La mise en garde est claire : le juge ne délègue pas son raisonnement à un algorithme. La justice prédictive est une tentation dangereuse. Une décision n’est pas juste parce qu’elle est calculée, mais parce qu’elle est humaine, contextualisée, éclairée par l’écoute, la compréhension et parfois même par l’émotion maîtrisée. Autrement, pourquoi plaiderait-on ? Pourquoi confronterait-on les thèses, les preuves, les récits ? L’acte de juger ne se réduit pas à une équation.
Le rappel est d’autant plus salutaire que certaines zones du procès pénal demeurent extrêmement sensibles. La phase de poursuite, le recours au mandat de dépôt, la détention provisoire ne relèvent ni d’une automatisation ni d’une logique de flux. Elles engagent la liberté, la dignité, parfois la vie sociale entière d’un justiciable. Le numérique peut aider à mieux suivre, à mieux contrôler, à mieux alerter. Il ne doit jamais servir d’alibi à la facilité ou à la déresponsabilisation.

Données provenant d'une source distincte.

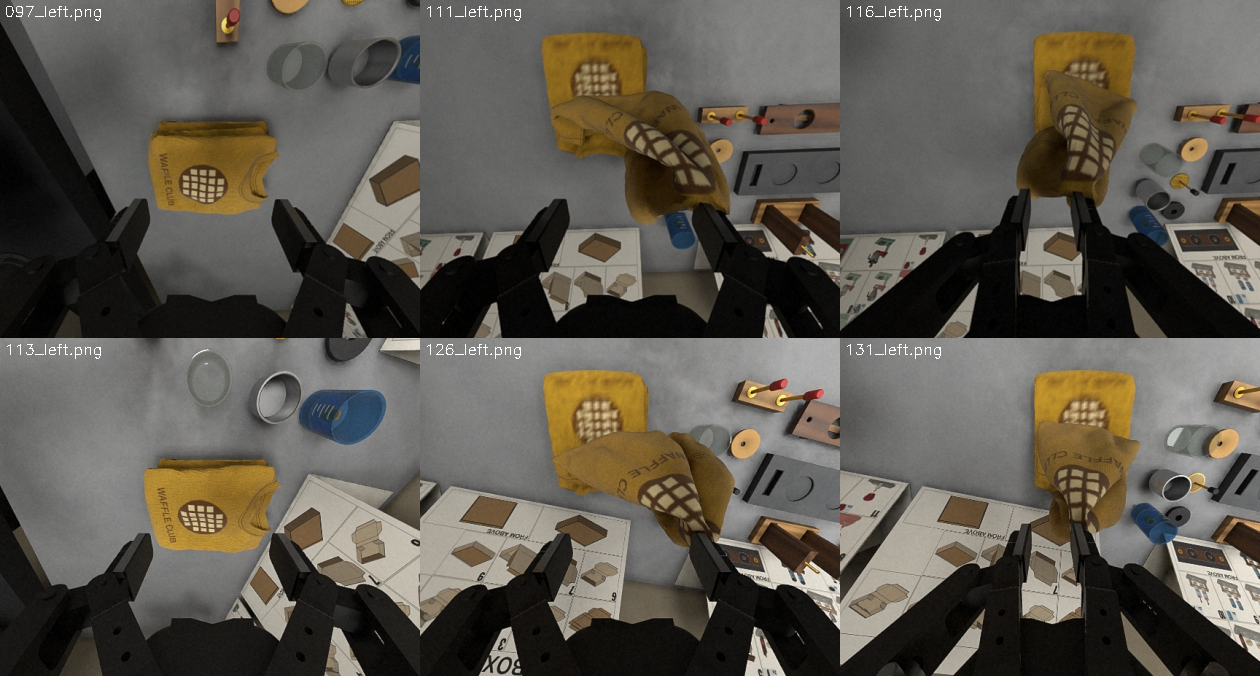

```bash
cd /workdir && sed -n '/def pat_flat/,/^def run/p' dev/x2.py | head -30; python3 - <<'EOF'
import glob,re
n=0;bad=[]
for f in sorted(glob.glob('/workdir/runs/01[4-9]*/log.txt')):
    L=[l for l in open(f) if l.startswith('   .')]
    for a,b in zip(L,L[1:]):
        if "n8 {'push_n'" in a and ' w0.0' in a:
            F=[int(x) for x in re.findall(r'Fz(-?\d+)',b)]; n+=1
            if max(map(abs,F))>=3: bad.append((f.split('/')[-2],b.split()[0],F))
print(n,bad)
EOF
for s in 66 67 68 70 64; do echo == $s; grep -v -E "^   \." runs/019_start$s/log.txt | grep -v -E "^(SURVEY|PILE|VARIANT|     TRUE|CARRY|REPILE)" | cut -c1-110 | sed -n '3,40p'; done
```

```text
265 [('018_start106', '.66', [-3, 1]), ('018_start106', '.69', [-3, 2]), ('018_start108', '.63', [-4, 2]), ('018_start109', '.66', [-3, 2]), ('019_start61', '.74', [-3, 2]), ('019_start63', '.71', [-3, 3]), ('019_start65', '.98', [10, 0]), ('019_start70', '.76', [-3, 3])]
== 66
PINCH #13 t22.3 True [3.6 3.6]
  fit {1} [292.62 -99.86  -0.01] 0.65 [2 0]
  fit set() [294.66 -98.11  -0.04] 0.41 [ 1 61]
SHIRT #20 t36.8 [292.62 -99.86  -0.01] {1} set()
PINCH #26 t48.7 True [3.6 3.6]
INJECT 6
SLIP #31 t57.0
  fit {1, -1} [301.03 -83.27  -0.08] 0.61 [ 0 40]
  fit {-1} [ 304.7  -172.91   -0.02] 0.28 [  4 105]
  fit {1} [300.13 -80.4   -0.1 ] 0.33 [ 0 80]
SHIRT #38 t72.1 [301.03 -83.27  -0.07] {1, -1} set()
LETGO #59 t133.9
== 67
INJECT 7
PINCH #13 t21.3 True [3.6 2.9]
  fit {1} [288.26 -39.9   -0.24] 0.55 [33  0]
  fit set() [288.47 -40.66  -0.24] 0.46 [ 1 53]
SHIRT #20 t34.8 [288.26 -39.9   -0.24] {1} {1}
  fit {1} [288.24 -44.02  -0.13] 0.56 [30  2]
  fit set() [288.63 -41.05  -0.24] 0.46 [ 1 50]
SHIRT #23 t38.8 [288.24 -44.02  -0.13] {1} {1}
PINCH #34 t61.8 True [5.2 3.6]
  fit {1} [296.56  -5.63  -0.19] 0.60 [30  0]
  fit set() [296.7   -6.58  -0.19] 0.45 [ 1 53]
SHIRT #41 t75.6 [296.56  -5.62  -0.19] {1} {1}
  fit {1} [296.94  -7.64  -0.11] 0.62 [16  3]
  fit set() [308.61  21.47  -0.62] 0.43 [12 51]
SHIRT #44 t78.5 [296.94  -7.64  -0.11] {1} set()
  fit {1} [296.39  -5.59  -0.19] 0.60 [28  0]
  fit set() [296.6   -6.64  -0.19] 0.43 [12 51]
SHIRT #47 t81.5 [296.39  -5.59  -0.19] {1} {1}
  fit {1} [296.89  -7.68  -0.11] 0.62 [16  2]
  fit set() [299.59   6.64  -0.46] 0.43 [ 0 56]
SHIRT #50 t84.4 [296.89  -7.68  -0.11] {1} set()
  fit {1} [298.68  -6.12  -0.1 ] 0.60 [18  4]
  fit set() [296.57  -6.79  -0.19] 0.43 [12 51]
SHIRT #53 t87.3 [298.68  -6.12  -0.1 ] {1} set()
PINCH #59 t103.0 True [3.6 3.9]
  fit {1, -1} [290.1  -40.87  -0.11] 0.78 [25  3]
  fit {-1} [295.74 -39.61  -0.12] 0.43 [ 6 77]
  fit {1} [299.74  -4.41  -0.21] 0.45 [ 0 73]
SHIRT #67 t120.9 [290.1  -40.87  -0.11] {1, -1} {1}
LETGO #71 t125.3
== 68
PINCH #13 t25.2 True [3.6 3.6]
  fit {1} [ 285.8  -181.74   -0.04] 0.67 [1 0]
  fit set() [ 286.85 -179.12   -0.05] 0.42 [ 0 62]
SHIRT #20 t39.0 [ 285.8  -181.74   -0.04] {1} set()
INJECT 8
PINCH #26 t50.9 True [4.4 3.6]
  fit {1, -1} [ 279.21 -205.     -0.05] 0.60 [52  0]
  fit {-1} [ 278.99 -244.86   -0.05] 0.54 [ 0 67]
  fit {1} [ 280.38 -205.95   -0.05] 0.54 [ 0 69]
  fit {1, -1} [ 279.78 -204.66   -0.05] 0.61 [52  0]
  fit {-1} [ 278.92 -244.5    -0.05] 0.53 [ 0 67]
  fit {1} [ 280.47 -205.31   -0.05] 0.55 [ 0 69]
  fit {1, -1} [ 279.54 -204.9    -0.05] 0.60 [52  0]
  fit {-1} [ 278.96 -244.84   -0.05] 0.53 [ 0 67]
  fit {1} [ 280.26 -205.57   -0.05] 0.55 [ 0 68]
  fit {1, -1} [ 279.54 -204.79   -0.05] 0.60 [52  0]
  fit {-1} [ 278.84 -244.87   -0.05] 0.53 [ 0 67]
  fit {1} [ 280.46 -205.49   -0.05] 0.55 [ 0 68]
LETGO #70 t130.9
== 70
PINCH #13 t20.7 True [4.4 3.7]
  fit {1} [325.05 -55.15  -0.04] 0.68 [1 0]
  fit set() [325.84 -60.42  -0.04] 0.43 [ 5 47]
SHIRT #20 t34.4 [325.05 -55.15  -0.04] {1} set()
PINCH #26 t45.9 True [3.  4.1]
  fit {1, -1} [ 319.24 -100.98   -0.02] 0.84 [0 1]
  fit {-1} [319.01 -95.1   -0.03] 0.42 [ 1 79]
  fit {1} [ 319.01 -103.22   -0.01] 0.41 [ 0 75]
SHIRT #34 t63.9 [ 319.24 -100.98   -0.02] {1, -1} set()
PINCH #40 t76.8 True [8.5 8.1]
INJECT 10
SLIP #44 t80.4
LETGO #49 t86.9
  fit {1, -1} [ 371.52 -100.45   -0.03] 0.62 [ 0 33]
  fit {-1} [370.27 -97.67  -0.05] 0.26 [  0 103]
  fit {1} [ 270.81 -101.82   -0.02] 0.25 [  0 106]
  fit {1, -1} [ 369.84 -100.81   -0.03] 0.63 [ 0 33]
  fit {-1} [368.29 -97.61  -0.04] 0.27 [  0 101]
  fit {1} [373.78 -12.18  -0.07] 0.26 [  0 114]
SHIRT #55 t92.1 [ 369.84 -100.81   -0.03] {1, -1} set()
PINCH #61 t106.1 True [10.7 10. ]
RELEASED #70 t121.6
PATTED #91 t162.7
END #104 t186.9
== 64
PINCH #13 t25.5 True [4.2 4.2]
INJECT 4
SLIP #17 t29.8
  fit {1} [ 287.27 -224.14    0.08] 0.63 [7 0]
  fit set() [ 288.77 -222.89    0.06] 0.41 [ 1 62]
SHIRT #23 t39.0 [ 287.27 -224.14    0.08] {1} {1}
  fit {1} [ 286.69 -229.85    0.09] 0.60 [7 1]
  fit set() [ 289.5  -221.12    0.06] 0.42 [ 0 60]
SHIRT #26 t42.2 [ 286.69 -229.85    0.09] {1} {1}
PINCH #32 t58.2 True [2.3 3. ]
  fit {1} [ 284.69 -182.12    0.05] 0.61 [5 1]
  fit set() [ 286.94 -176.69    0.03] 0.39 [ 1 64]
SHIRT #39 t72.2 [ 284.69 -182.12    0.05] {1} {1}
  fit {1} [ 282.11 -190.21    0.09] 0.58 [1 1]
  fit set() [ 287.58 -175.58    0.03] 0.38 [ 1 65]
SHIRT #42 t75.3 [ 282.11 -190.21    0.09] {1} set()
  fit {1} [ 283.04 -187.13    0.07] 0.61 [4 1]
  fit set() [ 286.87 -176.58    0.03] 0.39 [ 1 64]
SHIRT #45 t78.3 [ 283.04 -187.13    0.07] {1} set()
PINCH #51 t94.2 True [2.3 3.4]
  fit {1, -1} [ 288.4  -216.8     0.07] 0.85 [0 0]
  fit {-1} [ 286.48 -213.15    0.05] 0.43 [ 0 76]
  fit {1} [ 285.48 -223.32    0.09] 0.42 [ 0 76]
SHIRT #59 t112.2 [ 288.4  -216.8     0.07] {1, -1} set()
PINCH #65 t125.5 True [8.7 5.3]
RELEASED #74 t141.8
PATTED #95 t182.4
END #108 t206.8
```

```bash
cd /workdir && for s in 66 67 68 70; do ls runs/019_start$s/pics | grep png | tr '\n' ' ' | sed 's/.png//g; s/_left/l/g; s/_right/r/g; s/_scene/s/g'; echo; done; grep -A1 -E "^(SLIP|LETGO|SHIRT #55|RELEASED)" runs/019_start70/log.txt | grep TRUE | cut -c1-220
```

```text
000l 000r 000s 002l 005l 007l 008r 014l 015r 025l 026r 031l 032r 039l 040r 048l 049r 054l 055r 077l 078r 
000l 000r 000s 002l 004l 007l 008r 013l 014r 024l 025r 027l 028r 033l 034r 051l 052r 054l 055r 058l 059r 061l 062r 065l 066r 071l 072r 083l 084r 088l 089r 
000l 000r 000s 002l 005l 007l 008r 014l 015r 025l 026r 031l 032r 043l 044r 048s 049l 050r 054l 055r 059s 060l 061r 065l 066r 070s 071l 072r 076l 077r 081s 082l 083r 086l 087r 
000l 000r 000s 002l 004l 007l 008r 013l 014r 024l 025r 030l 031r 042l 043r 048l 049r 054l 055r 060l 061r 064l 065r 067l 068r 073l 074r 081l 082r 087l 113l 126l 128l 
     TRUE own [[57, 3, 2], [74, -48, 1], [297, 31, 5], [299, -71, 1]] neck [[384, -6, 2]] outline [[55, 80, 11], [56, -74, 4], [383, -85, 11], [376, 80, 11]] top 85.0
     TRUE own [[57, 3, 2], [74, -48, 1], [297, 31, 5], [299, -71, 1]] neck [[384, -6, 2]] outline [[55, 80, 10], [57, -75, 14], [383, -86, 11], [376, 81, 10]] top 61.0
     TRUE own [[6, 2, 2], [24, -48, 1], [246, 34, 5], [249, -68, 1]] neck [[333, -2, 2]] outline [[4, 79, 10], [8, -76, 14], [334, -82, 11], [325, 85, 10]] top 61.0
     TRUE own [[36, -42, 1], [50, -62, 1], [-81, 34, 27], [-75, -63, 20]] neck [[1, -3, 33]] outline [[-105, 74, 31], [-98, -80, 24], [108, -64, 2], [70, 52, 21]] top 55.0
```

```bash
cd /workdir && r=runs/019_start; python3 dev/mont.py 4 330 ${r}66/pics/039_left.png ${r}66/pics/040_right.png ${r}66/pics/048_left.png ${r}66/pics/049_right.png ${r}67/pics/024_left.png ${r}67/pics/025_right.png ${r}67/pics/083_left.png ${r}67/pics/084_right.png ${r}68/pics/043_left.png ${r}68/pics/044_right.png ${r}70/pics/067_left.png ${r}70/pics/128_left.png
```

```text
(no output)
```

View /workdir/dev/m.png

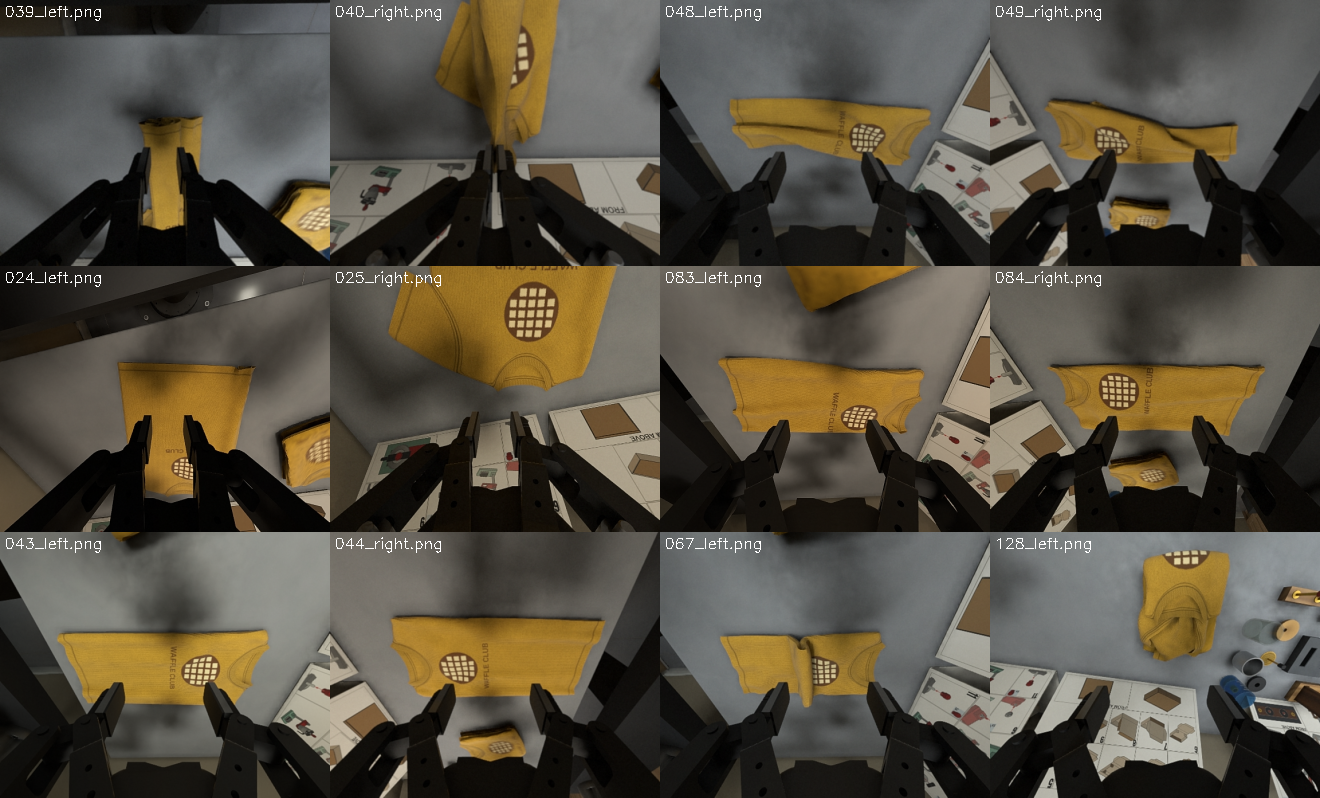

Pour autant, refuser le numérique serait une faute historique. Les exemples africains cités, du Kenya au Rwanda, montrent que la digitalisation peut réduire les délais, limiter certaines corruptions silencieuses et améliorer l’accès à la justice. Le contentieux de l’état civil, chronophage et budgétivore, illustre parfaitement ce que l’archaïsme coûte en temps, en argent et en insécurité juridique. Là encore, la technologie est un levier, non une fin.
La vérité, c’est que le juge d’aujourd’hui est appelé à être à la fois juge du numérique et juge dans le numérique. Une position inconfortable, exigeante, qui suppose une formation continue solide, des textes adaptés, des infrastructures sécurisées et une vigilance éthique de tous les instants. La modernisation ne peut réussir sans Palais de justice adaptés, sans connectivité fiable, sans équipements sécurisés, sans ressources humaines formées et protégées.
Au fond, cette rentrée judiciaire pose une question plus large : la justice sénégalaise saura-t-elle réussir sa mue sans perdre son âme ? Le Président répond par la vision et l’engagement politique. Le Barreau répond par la vigilance et la mémoire des principes. Entre les deux, le juge est appelé à tenir la ligne de crête, celle qui sépare l’efficacité de la précipitation, l’innovation de la déshumanisation, la modernité de l’abdication.
Le numérique est une épreuve de vérité pour la justice. Il révélera soit sa capacité à se réinventer tout en restant fidèle à sa mission fondamentale, soit ses fragilités les plus profondes. Dans cette équation, une certitude demeure : la justice ne sera jamais un simple service administratif, encore moins un produit technologique. Elle restera, quoi qu’il advienne, un acte de souveraineté rendu au nom du peuple, par des femmes et des hommes responsables, indépendants et pleinement conscients du poids de leurs décisions.
Et c’est à cette condition, et à cette condition seulement, que la promesse républicaine pourra être tenue.